— Значит, вы знаете этот закон. И будете следовать ему? Не забивая себе голову чепухой об этом бедняке или о золотом веке, когда все мы, подобно дружному хороводу пастушков и пастушек, станем плясать на деревенских лугах, украсившись ловчими сетями? — Он отвернулся. — Такие мысли естественны в юные годы… Меня тоже когда-то посещали идеи… Сколько лет вам нынче?
— Одиннадцать, сир.
— Одиннадцать… — Взгляд его стал рассеянным. — В свои одиннадцать лет я прозябал в йоркистской тюрьме. А через два года обстоятельства изменились, и бедный полоумный Генрих Шестой… мой дядюшка, как вы помните, вновь оказался на троне. А другой мой дядя, сводный брат Генриха Джаспер Тюдор, привез меня в Лондон. Безумец увидел меня и сказал то, что мог услышать весь ближний круг: «Безусловно, именно ему мы и наши противники должны будем смиренно передать трон». Дядюшка Генрих был святым, но умалишенным. Пророчество? Следовало ли наказать его?

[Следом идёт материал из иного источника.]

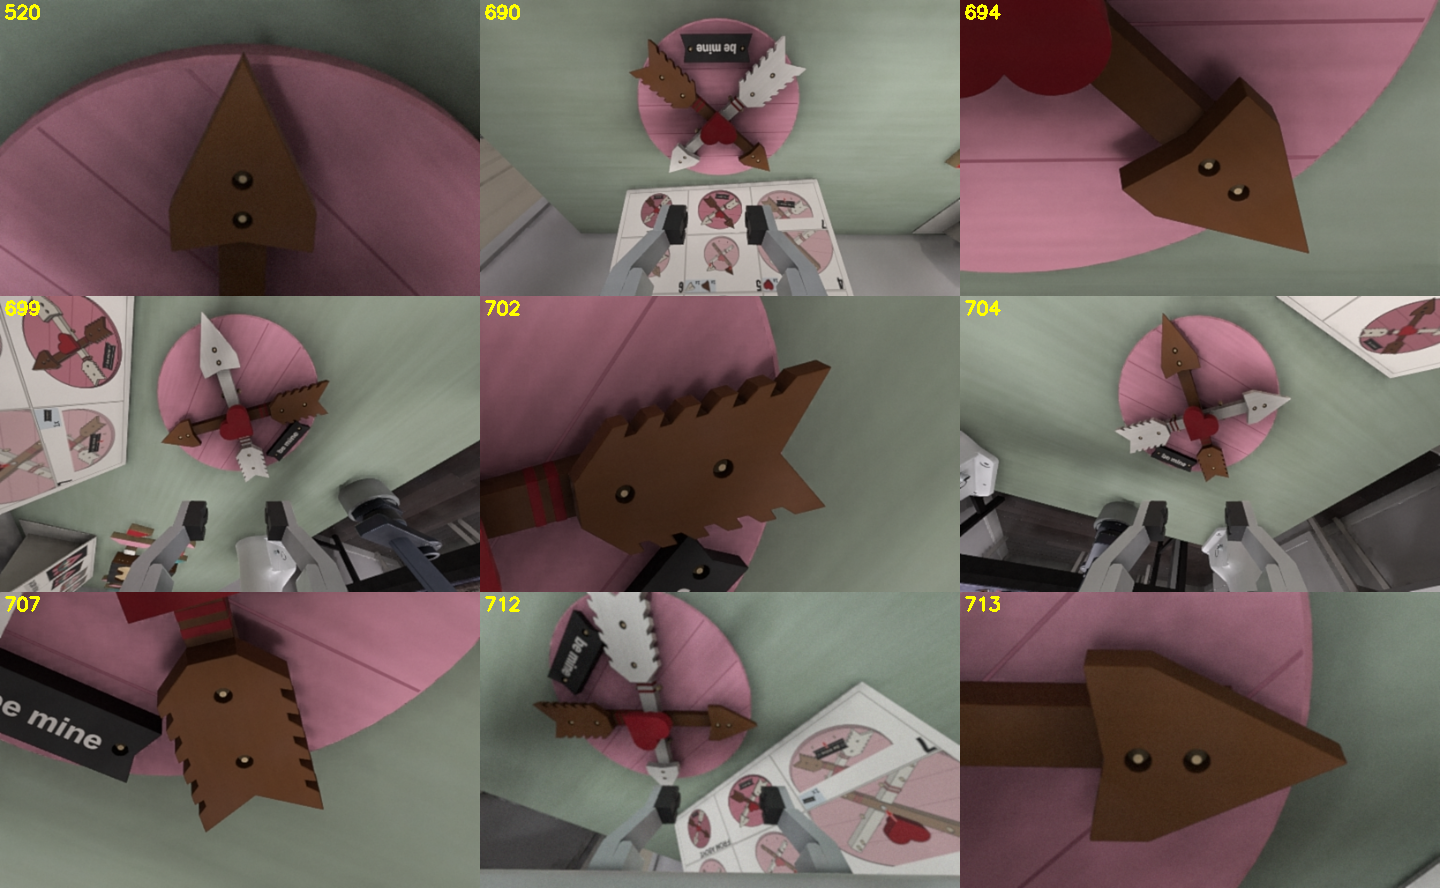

Я учел недостаток моего предыдущего утверждения по этому поводу и попытался исправиться:
— Очевидно, это зависит как от положения прорицателя, так и от сути его откровения.
Отец кашлянул… но не из вежливости, то был надсадный, мучительный кашель. Почему король упорно отказывается обогревать свои покои?
— Прошу извинить меня, — сказал он, удаляясь в нишу своего рабочего кабинета.
Там находилась прекрасно обустроенная уборная — очередное новшество Ричмондского дворца. Здесь его величество мог спокойно облегчиться. В нише стоял шикарный, похожий на трон мягкий стул, обитый бархатом. А рядом — истинно королевского вида огромный оловянный горшок. Его опорожняли по утрам, как и любой подобный сосуд, который держали в спальне для отправления нужды. (Как говорят французы: vase de nuit[17].) Отвернувшись, король застыл над ним на целую, казалось, вечность, продолжая при этом повелительно наставлять меня на путь истинный.
Уилл:
Став королем, Генрих во всем старался превзойти своего отца, и особенно в данной области. Он завел поистине божественное «личное седалище» (так он величал его), обитое подушками из гусиного пуха, богато украшенное, усыпанное самоцветами. Сидеть на нем, наверное, было несказанным наслаждением. Как Гарри умудрялся посещать его всего лишь раз в день (разумеется, если не страдал желудочным расстройством), остается одной из его многочисленных загадок. Я с удовольствием проводил бы там по полдня.
Помнится, несмотря на мои фривольные замечания, Гарри чертовски привередливо относился к таким делам. Он никогда не позволял мне отпускать шуточки на тему данных естественных процессов (обидный запрет для шута) и не разрешал пользоваться добрыми старыми глаголами вроде «отливать» или «пердеть» и даже словом, которое, по его выражению, «рифмуется с бревном».
Генрих VIII:
— Я пригласил вас сюда не для того, чтобы болтать о ловчих сетях или о полоумном Генрихе Шестом, а для обсуждения матримониального вопроса, — заявил король.
Его голос еле слышался из-за трубных звуков, сопровождавших отправление естественных надобностей. Однако, вернувшись в кабинет, отец убедился, что мои глаза почтительно опущены.
— Брачные узы! — веско произнес он, приводя в порядок одежду. — Вот что крайне важно в нашем нынешнем положении.
Его тонкие губы изогнулись в чопорной скупой улыбочке, которую он позволял себе, когда полагал, что изрекает мудрые мысли.
— Маргарита завоюет то, что не смогут завоевать армии.
Он только что сговорился о браке моей сестры Маргариты с королем Шотландии Яковом IV. Она выйдет замуж за Стюарта, достигшего средних лет, но вполне здорового, и волей-неволей отправится жить в варварскую северную страну. Англию и Шотландию свяжет родство правящих домов.
Отец взял со стола какое-то письмо.
— Я получил также… интересное предложение. От Фердинанда и Изабеллы. Они пожелали, чтобы вы женились на их дочери Екатерине.
Я пытаюсь сейчас припомнить, что почувствовал вначале. Да, меня охватили ужас и желание уклониться. Но их быстро сменила радость.
— На вдове Артура?
— А разве у Фердинанда и Изабеллы есть еще одна дочь с таким именем?
— Но она ведь уже… она была…
— Папа может дать разрешение. Тот брак не будет помехой. Порадует ли это вас, сын мой?
— Да, — выдохнул я, не смея пока думать о глубине моей радости.
— Я тоже буду весьма доволен. Ибо вновь укрепится наш союз с Испанией. И увеличится приданое… Женщина согревает постель, а деньги — душу. Разумнее всего заполучить супругу с прибылью.